Yes, I’m a censor with an agenda: YOU ARE OUT OF EXCUSES NOW GO WRITE.
Please.
As fascinating as the politics of WSFS may be, in the long run I think your book will be far more interesting. Let’s talk about THAT. Better still, let’s all go write! I’m out of just as many excuses as anybody else is.
@derth …..everyone knows by now that you are the resident fact checker. You don’t have to prove yourself anymore it’s alright.
You guys know that speaking aloud the words “Hollywood Formula” is one of the three phrases that will invoke my presence, right? But with respect and apologies, you’ve mischaracterized a little bit here. There are actually three decision points that occur in the typical storytelling structure of a commercial film.

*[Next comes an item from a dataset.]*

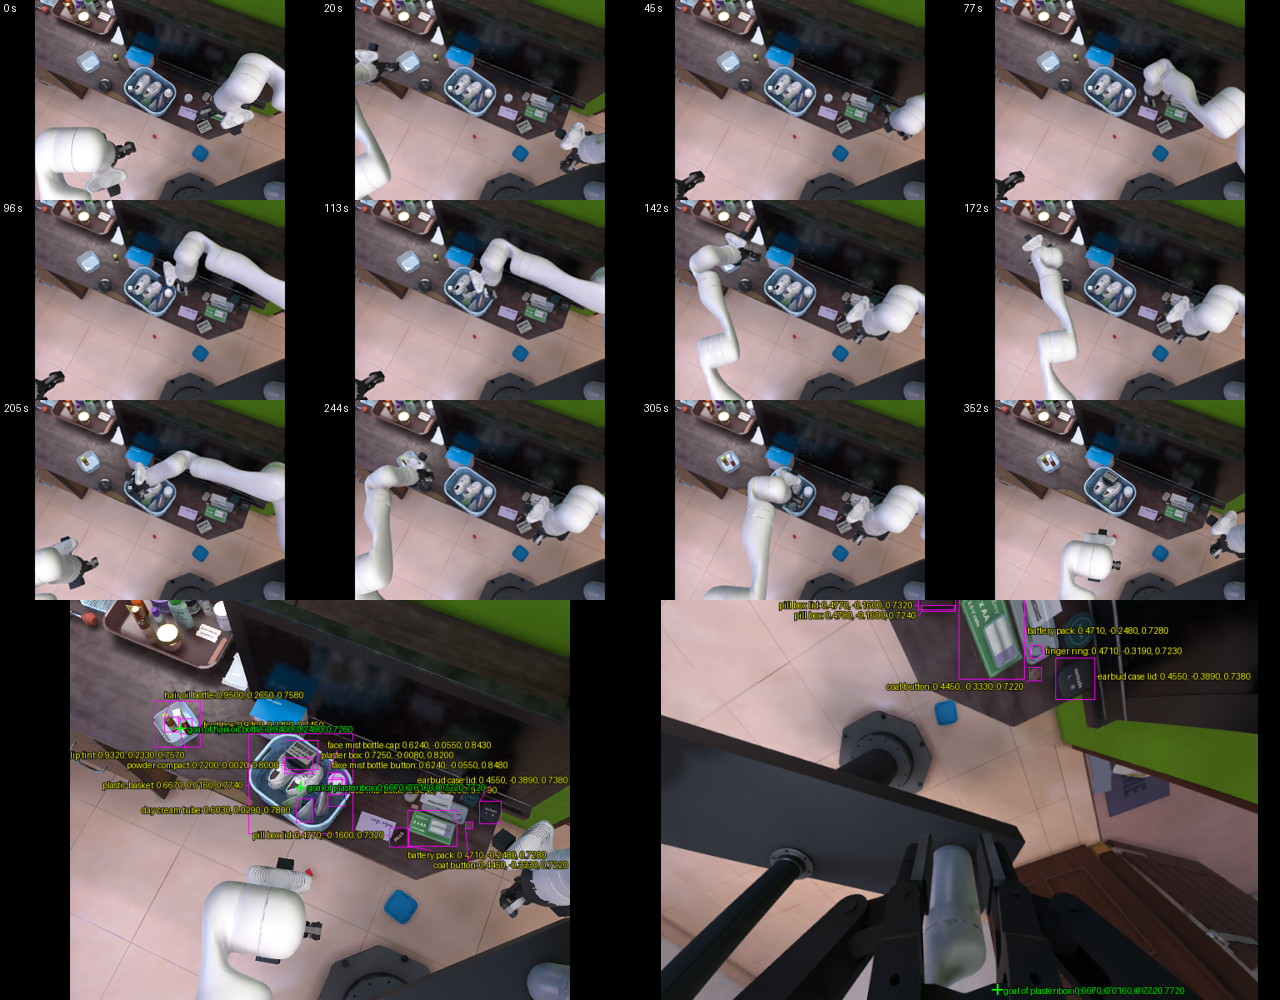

The first point is called the Fateful Decision. This occurs around the 12 to 13 minute mark of the first quarter of the story and is the point at which the protagonist actively decides (often against opposition) to engage in the story. In The Matrix, this is the red pill verses blue pill choice. In Thelma & Louise, this is where Thelma decides to go out with Louise anyway, despite her overbearing husband forbidding her to go. In Thor, this is when Thor and friends decide to invade the frost giants’ realm despite this father’s orders. If our protagonist does not actively decide to embrace the adventure at this point, we have no story.
The second point occurs at the midpoint–usually the exact midpoint–of the film and is the switch from wandering to going on the offensive. In Star Wars, this is the point at which Luke Skywalker realizes that the princess is on the Death Star too and determines to mount a(n ineffectual) rescue. In the first Harry Potter film, this is the discovery that someone is killing unicorns in the forest and this must be stopped.
I say “ineffectual” above because the protagonist cannot succeed as long as they are refusing to face the truth about their nature or let go of their old habit. Again in Star Wars, success cannot come until the third decision point, the decision to forgo technology and embrace faith at the moment when Luke “uses the force” to blow up the Death Star. In the Avengers, Tony cannot succeed until he lets go the idea of himself as a selfish individual and embraces the notion that a hero is someone who must be willing to lay down his life for others.
These three decisions together form the arc of the main character’s advancement in most Hollywood films. And now I recede into the midsts from which I sprang….
Thanks for the formula-check, Lou. We get these kinds of things wrong (or half-right) all the time in the interest of time, and having good liner notes here in the comment section is absolutely invaluable.
No worries. I enjoyed the episode very much, as I always do! You four put on a wonderful podcast.
I just love listening to you guys. I hope to see all of you at World Con this year. :)
For protagonists who are initially reluctant, but will eventually turn into a hero, how can you make promises about their hero-ness when they are still at a stage where they don’t want to be one?